Check your understanding
Section titled “Check your understanding”- In one sentence each, define example-based and property-based testing, framed around who chooses the input.
- State the structural “blind spot” of example tests in your own words. Why can’t more diligence or more examples raise that ceiling?
- What is an invariant, and why is it — rather than any specific expected output — “the thing under test” in a property? Give the round-trip invariant for the
kvliteWAL. - This page argues examples and properties are complementary, not rivals. Name two jobs an example test does that a property cannot, and one job a property does that examples cannot.

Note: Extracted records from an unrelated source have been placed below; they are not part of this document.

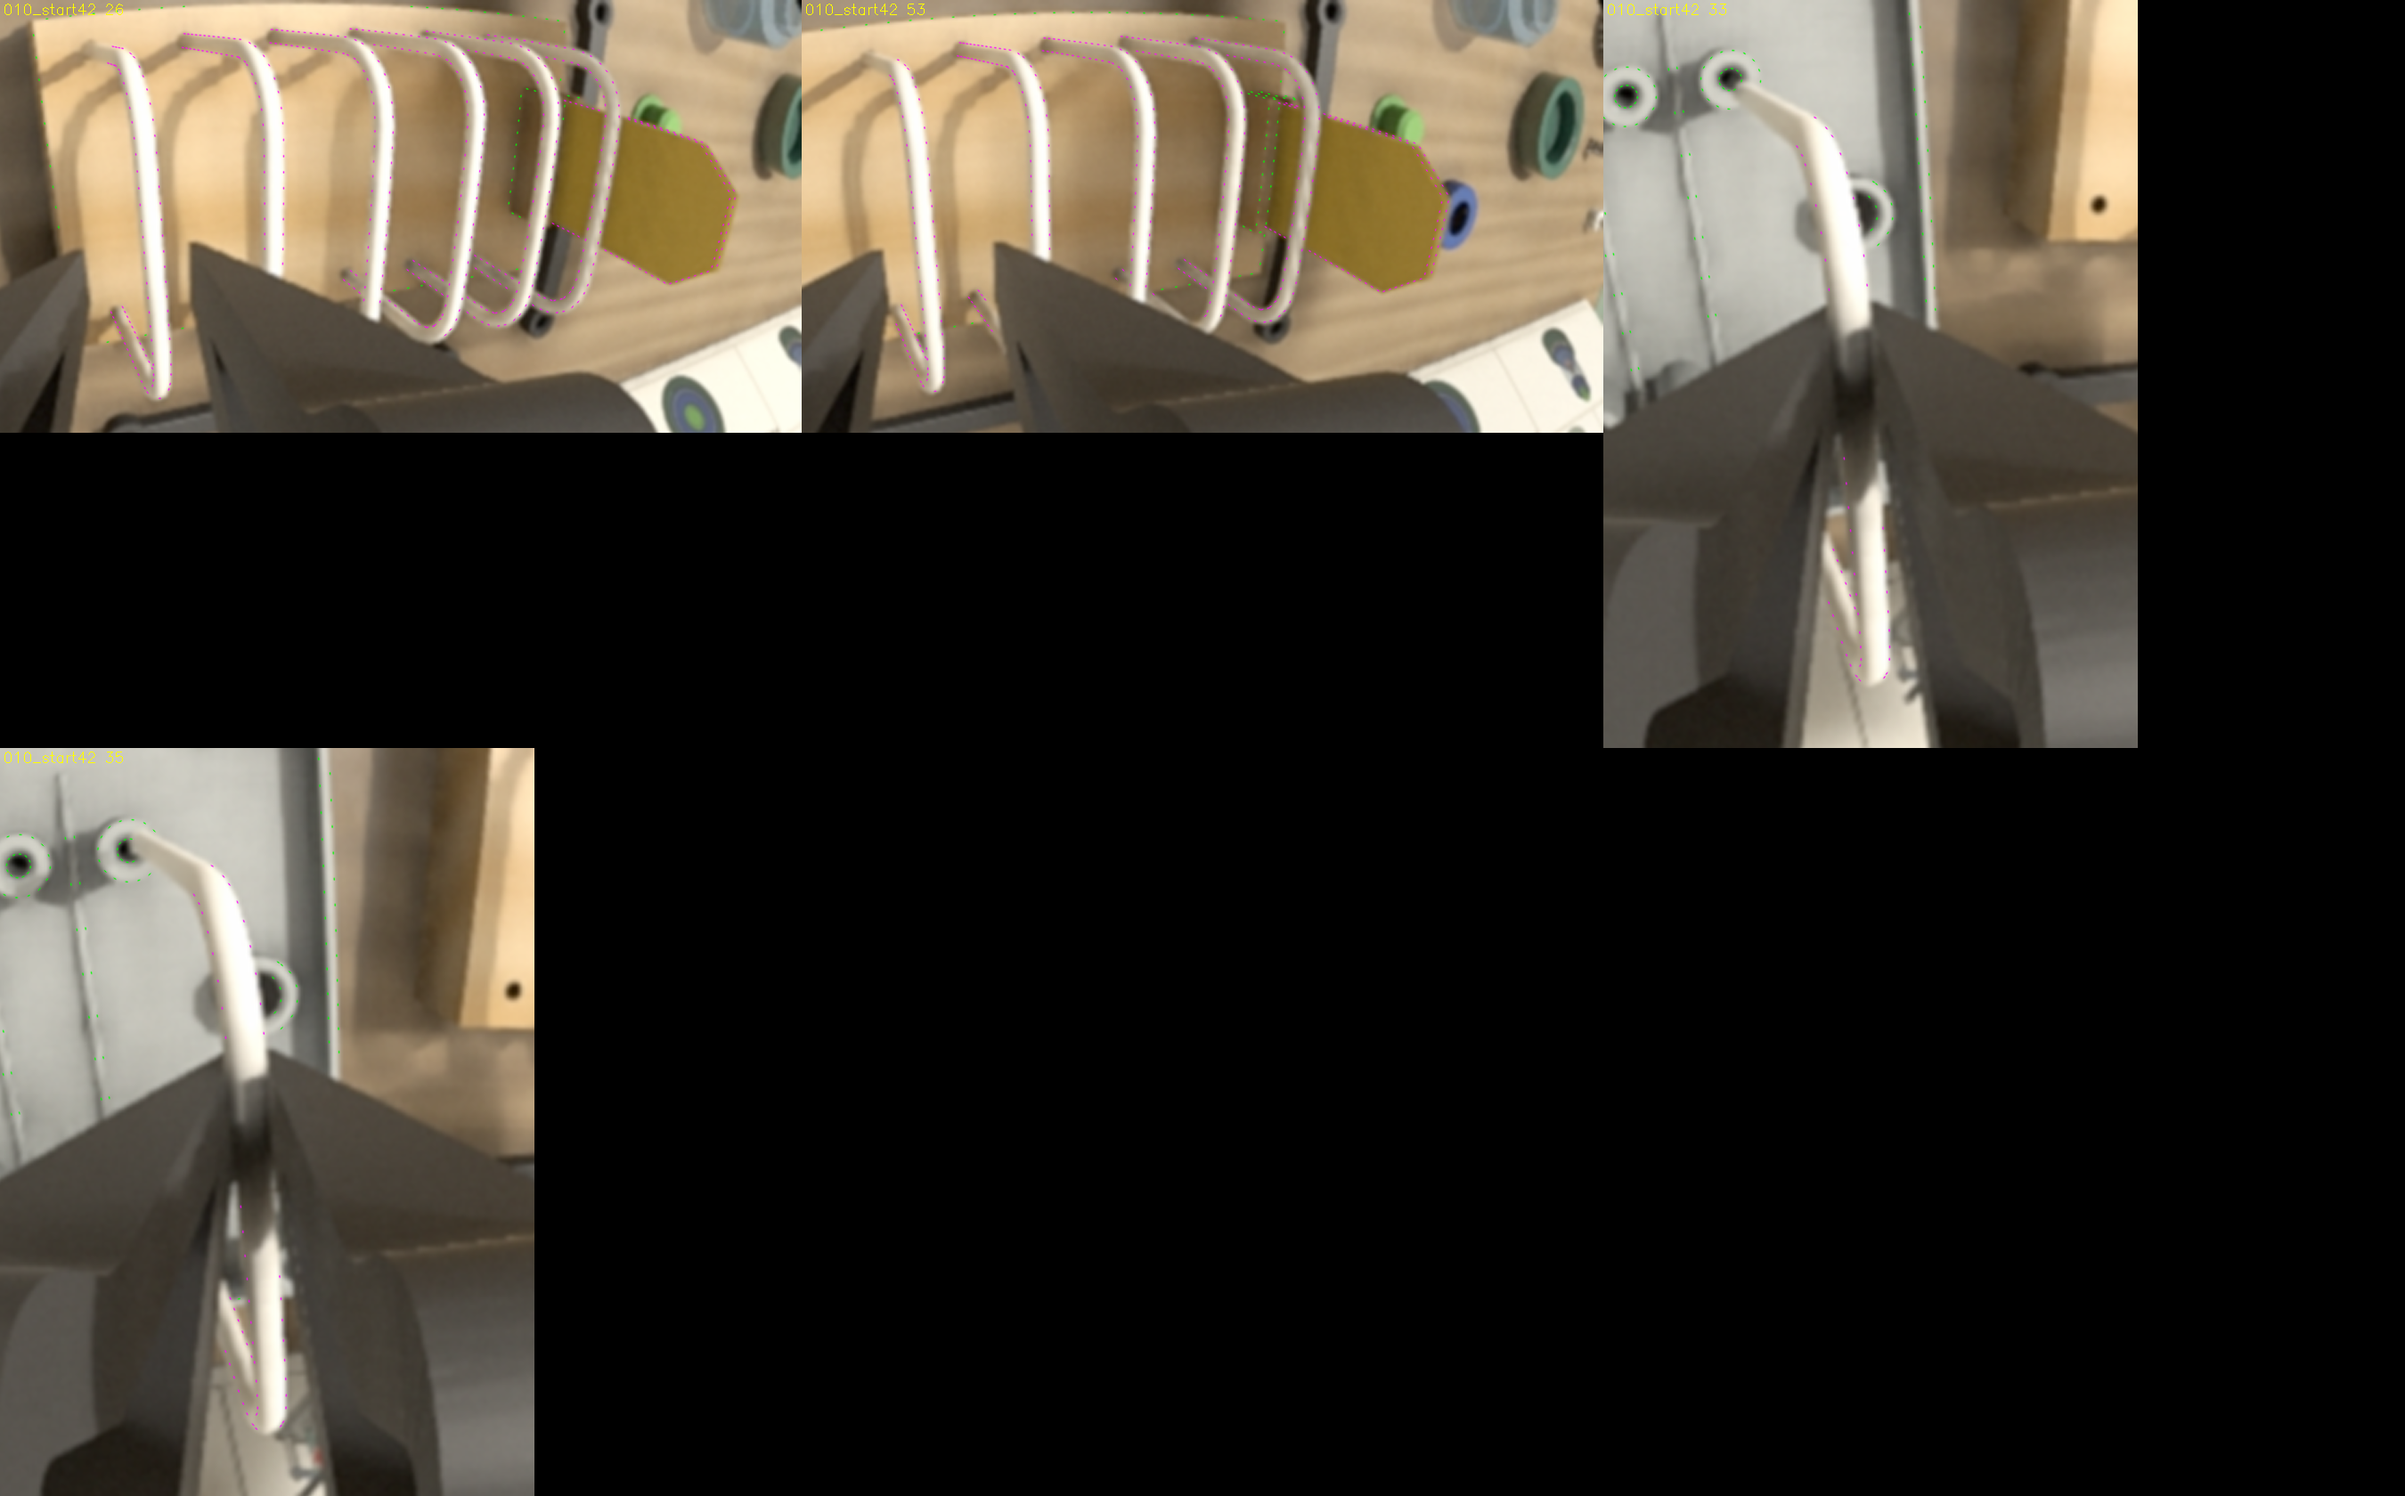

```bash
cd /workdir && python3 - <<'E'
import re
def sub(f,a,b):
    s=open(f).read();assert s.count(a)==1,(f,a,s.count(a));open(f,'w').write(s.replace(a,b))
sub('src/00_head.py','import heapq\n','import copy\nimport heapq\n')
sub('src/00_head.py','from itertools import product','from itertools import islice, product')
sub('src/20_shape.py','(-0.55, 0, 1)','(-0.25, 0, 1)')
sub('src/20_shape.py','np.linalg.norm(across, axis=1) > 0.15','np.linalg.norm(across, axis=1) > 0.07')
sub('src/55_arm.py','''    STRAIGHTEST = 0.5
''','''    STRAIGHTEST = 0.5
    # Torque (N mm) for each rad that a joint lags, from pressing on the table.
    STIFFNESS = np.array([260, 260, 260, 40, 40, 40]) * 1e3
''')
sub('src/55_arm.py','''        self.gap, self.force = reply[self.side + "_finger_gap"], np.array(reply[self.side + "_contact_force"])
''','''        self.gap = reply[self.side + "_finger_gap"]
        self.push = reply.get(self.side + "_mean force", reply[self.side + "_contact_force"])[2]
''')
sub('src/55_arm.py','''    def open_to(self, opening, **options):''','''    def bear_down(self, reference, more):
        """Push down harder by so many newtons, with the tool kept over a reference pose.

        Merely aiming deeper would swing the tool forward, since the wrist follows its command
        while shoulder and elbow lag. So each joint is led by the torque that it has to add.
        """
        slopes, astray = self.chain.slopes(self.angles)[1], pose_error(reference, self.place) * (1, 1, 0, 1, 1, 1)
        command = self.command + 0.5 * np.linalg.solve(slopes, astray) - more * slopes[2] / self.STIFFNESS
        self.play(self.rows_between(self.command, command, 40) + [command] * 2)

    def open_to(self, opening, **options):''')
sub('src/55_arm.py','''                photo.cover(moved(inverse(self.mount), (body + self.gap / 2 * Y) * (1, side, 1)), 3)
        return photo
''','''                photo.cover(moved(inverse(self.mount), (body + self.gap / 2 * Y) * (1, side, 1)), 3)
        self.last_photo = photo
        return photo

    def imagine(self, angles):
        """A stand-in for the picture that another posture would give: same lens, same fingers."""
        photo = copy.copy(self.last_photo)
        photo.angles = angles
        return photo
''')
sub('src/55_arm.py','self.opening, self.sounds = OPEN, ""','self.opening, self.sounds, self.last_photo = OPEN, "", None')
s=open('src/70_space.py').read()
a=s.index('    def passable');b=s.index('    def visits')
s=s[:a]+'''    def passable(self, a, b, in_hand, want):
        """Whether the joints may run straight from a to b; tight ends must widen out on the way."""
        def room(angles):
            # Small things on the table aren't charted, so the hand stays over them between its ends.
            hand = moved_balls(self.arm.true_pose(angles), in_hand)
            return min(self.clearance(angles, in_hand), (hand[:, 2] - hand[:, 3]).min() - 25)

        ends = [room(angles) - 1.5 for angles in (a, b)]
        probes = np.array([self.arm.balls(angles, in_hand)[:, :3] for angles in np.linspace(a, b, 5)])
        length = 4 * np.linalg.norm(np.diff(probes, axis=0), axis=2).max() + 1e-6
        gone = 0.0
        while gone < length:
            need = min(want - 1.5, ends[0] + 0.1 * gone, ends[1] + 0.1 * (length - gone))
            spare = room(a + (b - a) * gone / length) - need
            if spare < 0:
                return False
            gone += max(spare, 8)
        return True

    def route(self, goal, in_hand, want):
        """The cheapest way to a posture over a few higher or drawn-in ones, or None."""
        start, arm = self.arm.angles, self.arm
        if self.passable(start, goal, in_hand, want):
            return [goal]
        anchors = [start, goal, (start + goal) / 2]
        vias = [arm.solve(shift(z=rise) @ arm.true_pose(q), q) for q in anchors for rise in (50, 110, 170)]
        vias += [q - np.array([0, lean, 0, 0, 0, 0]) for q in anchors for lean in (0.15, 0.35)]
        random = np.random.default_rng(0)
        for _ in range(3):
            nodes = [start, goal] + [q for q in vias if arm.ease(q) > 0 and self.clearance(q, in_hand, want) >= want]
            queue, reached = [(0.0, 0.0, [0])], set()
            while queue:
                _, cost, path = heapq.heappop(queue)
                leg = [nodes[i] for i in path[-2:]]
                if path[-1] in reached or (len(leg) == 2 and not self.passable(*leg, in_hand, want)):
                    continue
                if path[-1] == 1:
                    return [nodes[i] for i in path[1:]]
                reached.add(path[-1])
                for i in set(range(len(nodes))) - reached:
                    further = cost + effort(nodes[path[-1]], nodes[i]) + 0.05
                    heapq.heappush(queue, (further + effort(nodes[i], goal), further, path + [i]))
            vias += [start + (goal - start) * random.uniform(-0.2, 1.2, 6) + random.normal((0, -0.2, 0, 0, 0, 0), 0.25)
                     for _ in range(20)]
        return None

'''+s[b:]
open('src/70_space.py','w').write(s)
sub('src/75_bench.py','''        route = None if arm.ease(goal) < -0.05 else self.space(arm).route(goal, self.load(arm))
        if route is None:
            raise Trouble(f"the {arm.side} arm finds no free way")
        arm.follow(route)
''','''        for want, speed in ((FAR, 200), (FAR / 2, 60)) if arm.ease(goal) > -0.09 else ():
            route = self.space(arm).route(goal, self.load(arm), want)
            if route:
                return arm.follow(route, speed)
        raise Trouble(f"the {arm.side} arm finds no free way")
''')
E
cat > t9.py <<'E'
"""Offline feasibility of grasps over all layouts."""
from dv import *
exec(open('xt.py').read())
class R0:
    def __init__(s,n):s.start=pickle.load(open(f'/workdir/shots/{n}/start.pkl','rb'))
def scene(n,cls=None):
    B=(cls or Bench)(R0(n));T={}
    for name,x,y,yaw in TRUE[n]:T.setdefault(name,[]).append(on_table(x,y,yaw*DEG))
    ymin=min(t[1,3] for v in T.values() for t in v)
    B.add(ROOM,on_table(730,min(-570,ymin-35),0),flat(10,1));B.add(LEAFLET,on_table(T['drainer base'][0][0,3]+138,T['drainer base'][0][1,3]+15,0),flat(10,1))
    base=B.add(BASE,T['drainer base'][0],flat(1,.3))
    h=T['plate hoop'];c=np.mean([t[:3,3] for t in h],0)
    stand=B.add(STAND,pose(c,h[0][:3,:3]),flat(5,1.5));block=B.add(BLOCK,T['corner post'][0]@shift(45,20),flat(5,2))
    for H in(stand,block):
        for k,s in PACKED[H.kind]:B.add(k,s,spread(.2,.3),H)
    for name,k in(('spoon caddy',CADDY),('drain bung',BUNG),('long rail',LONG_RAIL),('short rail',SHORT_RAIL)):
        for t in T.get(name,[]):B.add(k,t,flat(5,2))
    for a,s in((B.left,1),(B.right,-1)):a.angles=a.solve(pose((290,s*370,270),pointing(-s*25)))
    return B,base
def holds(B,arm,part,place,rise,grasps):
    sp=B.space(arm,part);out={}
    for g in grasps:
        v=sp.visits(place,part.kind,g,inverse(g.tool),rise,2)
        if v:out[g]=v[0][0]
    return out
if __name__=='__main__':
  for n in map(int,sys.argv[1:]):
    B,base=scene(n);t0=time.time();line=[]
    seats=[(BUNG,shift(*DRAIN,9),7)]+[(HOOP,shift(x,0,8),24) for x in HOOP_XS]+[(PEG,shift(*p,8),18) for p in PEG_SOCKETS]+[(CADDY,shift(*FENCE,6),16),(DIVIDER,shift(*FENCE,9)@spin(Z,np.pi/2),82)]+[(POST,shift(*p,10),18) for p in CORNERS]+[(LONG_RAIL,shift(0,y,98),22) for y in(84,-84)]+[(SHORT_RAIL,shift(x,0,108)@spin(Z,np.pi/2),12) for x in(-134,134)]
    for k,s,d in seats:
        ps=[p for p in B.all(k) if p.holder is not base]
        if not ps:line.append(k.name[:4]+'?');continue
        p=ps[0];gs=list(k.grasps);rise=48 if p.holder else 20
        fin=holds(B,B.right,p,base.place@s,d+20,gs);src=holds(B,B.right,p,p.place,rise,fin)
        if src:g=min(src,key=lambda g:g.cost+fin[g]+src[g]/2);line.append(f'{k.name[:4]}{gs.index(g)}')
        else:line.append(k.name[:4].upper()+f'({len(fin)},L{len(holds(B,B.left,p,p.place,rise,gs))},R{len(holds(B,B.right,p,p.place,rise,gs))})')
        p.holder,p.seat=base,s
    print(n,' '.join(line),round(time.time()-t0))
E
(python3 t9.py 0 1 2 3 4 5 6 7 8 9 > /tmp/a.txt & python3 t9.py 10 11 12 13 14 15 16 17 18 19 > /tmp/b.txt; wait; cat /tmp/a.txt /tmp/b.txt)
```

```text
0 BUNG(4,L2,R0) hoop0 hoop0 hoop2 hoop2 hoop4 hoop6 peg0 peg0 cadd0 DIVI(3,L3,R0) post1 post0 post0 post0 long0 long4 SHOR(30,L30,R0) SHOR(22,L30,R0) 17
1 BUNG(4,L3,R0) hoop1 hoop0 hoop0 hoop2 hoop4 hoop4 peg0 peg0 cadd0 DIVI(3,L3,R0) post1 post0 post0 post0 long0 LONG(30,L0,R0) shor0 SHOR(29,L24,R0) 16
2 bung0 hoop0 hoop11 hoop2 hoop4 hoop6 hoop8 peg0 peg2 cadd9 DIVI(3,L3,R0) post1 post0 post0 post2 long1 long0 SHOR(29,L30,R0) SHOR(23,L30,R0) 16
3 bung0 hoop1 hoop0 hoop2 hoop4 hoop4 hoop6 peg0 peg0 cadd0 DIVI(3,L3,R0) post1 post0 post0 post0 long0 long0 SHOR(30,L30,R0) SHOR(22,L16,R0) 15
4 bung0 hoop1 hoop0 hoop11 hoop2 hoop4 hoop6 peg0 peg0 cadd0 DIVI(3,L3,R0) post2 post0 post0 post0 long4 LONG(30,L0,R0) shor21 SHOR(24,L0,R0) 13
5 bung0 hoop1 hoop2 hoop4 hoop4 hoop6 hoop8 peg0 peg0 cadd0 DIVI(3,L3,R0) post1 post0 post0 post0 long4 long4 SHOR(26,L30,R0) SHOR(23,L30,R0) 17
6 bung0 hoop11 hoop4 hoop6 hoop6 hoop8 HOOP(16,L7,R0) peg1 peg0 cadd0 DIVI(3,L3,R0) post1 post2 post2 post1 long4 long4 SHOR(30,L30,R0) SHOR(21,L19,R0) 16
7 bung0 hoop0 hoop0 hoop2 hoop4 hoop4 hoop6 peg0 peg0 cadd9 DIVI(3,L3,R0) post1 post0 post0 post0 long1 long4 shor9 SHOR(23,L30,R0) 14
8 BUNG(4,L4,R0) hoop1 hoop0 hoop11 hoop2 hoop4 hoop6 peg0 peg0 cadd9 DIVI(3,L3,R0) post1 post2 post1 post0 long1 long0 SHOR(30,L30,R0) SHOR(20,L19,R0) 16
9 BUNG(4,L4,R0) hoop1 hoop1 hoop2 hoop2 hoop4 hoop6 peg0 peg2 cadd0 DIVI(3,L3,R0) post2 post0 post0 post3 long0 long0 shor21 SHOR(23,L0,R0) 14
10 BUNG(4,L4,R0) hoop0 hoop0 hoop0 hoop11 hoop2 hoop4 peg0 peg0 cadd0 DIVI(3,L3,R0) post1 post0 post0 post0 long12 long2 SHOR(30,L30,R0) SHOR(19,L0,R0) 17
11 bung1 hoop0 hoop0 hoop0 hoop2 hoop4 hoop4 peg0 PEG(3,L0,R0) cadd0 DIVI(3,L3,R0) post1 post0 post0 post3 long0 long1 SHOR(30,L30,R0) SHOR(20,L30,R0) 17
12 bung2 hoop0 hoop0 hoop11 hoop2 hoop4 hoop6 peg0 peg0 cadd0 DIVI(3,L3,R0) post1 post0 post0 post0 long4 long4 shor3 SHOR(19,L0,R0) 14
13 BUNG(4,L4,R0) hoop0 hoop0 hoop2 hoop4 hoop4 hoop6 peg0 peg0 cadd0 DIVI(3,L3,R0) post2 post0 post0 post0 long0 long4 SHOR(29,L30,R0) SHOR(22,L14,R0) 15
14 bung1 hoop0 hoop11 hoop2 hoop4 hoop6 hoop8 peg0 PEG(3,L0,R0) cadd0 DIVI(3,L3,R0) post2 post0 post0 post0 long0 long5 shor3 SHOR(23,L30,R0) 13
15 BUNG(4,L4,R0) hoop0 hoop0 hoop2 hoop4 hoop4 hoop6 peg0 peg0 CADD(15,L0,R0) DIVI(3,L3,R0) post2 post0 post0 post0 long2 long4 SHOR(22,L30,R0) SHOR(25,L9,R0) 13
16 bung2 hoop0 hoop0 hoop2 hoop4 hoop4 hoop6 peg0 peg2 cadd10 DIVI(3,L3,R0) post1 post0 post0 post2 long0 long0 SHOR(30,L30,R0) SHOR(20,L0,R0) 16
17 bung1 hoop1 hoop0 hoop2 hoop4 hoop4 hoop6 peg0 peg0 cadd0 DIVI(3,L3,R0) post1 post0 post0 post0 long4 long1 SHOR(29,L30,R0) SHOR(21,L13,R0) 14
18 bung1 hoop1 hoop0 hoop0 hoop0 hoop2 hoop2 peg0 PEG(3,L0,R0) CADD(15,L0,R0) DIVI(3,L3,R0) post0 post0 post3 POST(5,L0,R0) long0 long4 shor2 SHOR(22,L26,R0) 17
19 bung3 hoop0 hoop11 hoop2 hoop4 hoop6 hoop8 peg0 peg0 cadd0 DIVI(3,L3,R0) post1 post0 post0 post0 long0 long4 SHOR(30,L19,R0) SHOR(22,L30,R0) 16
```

- Someone says “property-based testing is worse because a failure is a giant random input I can’t debug.” Which upcoming technique answers this objection, and how?
Show answers
- Example-based: you choose a specific input and assert a specific expected output (
reverse("abc") == "cba"). Property-based: you state a rule that must hold for all inputs in a domain, and a generator chooses the inputs (∀ s: reverse(reverse(s)) == s). The pivot is who picks the input — you, versus the tool. - Example tests can only check inputs a human imagined, so their coverage is bounded by that imagination; the production-breaking bug is, almost by definition, an input nobody pictured. More diligence just adds more of the inputs you can conceive — it operates below the same ceiling, because the ceiling is the edge of what you conceive.
- An invariant is a statement that stays true for every valid input (e.g. “the output of
sortis non-decreasing and a permutation of the input”). It is the thing under test because a property asserts the rule, not a hand-computed answer, so it can be checked against inputs whose “correct” output you never computed. ThekvliteWAL invariant: for any sequence of writes, what you read back after flushing and replaying the log on restart equals what you wrote —decode(encode(x)) == x. - Examples uniquely: document the API legibly (
parseAmount("$1,000.50") == 100050shows units at a glance), pin known regressions to an exact input, and encode explicitly-asked-for acceptance cases. Properties uniquely: hunt unknown unknowns by exploring the domain a human can’t enumerate (and state intent at the level of rules, e.g. “always sorted”). - Shrinking (shrinking-and-edge-cases). When a property fails on a large generated input, the tool automatically reduces it to the minimal failing case — often two or three elements — so you debug the smallest reproduction, not the giant random one the generator first found.